На вершине дул довольно свежий ветерок, незаметный и неощутимый внизу. Чайка пораженно ахнула, разглядывая открывшийся сверху вид.
— Да… Теперь понятно, почему ты выбрал именно это место. Здорово…
Она пошатнулась, и я придержал ее за талию. Узенькая, как у молодой девушки, она чуть вздрогнула в моих руках — и Чайка, решившись, прильнула ко мне. Снизу нас было не видно, но на соседней скале находились рыбаки, во главе с Беном. Я внутренне напрягся — она почувствовала это и отодвинулась.
— Прости…
— Нина…
Она прижала палец к губам.
— Не надо. Не говори ничего. Я все понимаю. Ни приставать, ни напоминать, тебе ни о чем не стану. А за это, — она обвела рукой вокруг себя. — Спасибо. Посмотришь отсюда — и жить хочется…
На следующий день умерла Алиса. Рана, нанесенная арбалетной стрелой, была смертельной — подобные не излечивались нигде и никем. Даже то, что она продержалась столько времени, уже вызывало уважение к стойкости девушки. Но все оказалось бесполезно… Мучения бедной девушки оборвались на рассвете — и, на этот раз, рядом не оказалось Угара, так выручившего нас в ту памятную ночь, когда мы прощались с Натой… Мы были возле нее. Ната, Салли, Пума — все старались облегчить страдания несчастной. Всю ночь она металась по шкурам, бредила, звала родных… В себя Алиса пришла лишь на короткое время — перед самой кончиной. Она взглядом попросила воды — Ната смочила ей губы. Девушка стиснула ей пальцы, вся вытянулась… ее глаза остановились. Не было сказано ни единого слова…
Мы отнесли ее к лесу. Никто не спрашивал — зачем. Хоронить бессмысленно. Мы со Стопарем сложили квадрат из сухих стволов, обнесли его хворостом и возложили на помост тело девушки.
— Сказать бы что… — кузнец обернулся ко мне. — Сможешь?
— Нет, — я отказался. — Не умею…
— Жаль. Человек, все ж таки… Тебе надо — уметь! — Он вздохнул и направился к воткнутому в землю факелу. Среди стоящих поодаль, людей, послышался тихий плач — Пума, не выдержав напряжения, закрыла лицо руками…
— Стой.
Я повернулся. Сова, возникший, как привидение из-за кустов, подошел к Стопарю и забрал из его руки факел.
— Это дело шамана…
— Она крещеная, индеец! — Стопарь нахмурился. — Похоронить, по-человечески, не можем, да… Но, и по твоим обычаям — нельзя.
— Будешь звать Святошу?
Кузнец еще больше насупился.

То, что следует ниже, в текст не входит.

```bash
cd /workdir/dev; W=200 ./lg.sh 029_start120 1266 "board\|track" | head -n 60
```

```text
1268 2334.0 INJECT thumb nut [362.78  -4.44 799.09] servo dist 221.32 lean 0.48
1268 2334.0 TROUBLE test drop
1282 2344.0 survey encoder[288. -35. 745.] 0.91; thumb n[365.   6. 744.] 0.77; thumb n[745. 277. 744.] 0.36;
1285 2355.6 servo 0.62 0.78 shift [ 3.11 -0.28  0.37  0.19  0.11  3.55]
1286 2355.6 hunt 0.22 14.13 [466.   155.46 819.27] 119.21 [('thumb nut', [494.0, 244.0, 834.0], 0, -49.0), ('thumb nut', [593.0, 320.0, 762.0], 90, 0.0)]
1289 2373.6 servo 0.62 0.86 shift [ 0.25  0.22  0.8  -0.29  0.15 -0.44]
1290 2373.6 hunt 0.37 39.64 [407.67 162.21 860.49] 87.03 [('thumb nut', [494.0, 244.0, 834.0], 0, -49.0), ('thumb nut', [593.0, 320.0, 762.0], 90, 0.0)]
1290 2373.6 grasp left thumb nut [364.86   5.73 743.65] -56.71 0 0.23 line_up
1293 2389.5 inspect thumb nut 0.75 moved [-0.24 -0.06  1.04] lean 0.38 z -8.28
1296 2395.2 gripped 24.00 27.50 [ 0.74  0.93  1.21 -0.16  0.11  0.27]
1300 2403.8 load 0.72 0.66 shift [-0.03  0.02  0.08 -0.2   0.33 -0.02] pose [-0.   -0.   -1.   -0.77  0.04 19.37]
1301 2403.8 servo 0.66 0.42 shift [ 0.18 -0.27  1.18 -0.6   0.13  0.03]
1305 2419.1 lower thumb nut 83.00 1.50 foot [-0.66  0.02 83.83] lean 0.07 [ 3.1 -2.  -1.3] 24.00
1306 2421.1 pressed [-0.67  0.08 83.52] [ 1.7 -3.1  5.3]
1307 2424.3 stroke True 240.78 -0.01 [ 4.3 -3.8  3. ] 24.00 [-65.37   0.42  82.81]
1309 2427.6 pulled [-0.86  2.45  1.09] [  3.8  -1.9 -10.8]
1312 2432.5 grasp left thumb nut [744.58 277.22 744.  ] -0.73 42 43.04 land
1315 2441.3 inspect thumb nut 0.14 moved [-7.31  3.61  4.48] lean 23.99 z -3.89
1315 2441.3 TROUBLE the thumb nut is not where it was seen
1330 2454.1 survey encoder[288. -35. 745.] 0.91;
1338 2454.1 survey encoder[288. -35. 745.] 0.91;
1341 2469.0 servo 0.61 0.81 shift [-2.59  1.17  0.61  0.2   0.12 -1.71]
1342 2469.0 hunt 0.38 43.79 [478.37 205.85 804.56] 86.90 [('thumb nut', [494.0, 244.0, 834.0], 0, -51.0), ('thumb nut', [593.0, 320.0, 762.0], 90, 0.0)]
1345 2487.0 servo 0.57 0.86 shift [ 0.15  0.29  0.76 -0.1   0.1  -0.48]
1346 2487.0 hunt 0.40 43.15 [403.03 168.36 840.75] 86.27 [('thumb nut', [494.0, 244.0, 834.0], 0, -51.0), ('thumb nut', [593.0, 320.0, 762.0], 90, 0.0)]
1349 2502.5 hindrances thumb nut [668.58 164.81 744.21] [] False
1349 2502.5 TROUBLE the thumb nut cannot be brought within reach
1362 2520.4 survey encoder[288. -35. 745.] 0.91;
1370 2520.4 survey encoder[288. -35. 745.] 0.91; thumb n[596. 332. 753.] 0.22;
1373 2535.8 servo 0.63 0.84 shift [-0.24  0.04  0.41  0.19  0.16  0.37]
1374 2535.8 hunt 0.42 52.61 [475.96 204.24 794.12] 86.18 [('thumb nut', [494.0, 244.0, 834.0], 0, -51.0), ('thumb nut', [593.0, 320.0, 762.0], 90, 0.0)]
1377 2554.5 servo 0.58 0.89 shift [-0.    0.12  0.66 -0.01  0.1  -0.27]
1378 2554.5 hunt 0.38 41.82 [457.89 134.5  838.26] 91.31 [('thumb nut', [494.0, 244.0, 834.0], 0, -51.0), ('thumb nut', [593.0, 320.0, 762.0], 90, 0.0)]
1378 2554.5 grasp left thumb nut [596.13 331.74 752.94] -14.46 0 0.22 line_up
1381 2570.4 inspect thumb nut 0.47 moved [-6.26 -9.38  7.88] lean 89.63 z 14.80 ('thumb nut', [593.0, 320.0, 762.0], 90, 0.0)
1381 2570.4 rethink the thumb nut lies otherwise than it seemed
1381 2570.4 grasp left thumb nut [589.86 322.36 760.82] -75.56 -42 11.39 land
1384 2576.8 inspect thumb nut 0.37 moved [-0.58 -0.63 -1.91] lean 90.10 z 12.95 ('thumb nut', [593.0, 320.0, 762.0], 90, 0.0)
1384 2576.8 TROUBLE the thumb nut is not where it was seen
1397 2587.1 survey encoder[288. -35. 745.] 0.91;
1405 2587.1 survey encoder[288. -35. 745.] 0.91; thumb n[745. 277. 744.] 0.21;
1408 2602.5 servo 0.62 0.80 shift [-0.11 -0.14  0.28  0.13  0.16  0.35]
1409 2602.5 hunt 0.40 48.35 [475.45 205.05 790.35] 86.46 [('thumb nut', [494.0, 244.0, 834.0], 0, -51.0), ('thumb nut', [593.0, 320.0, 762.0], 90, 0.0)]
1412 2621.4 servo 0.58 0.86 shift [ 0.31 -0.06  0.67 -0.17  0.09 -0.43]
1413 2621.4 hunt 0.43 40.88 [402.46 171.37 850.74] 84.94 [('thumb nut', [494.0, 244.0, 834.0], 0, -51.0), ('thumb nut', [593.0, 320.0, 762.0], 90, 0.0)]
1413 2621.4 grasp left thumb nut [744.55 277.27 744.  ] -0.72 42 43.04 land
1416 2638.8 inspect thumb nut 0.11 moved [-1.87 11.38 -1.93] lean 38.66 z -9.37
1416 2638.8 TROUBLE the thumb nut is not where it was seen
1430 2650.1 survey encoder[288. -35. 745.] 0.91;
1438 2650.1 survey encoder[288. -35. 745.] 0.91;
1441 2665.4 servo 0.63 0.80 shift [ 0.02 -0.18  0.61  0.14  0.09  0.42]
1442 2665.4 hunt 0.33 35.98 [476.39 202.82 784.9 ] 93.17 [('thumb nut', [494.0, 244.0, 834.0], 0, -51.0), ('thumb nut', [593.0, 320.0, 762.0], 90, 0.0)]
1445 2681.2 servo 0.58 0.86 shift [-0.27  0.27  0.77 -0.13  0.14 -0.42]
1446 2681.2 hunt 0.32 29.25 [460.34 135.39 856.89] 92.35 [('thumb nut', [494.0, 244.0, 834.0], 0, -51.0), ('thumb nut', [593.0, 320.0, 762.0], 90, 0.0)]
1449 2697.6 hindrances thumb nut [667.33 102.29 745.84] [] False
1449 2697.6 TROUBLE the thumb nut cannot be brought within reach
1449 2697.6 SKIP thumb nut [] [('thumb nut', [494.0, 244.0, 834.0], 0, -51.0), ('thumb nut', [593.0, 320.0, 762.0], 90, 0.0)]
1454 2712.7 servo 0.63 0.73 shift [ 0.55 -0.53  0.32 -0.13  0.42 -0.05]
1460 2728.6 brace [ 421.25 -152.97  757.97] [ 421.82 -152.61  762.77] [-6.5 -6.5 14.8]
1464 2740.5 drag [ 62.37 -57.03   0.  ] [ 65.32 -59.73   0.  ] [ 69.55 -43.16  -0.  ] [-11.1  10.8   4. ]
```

Он не мог отойти, уступив индейцу, и не мог согласиться… Только тут я понял, как монах, всем известный своим предательством, до сих пор мог удержаться у власти в поселке. Провожать, в последний путь, умерших и погибших от ран, почти везде звали его…
— Стопарь, — я стиснул кулаки, принимая нелегкое решение… — Отойди.
Кузнец поднял на меня гневные глаза. Я выдержал взгляд, повторив:
— Отойди. Не делай свары.
— Ты разрешишь ему…
— Вы! Оба! — я не сдержал крика. — Не смейте устраивать ссоры, возле нее!
— Тогда ты, вождь, должен отпустить ее душу! — Сова сложил руки на груди. — Какой бы веры она не была. Ты не стал звать монаха — он далеко и не услышит призыва. Ты отказался от меня — Сова не будет спорить с предводителем прерий. Сделай это сам!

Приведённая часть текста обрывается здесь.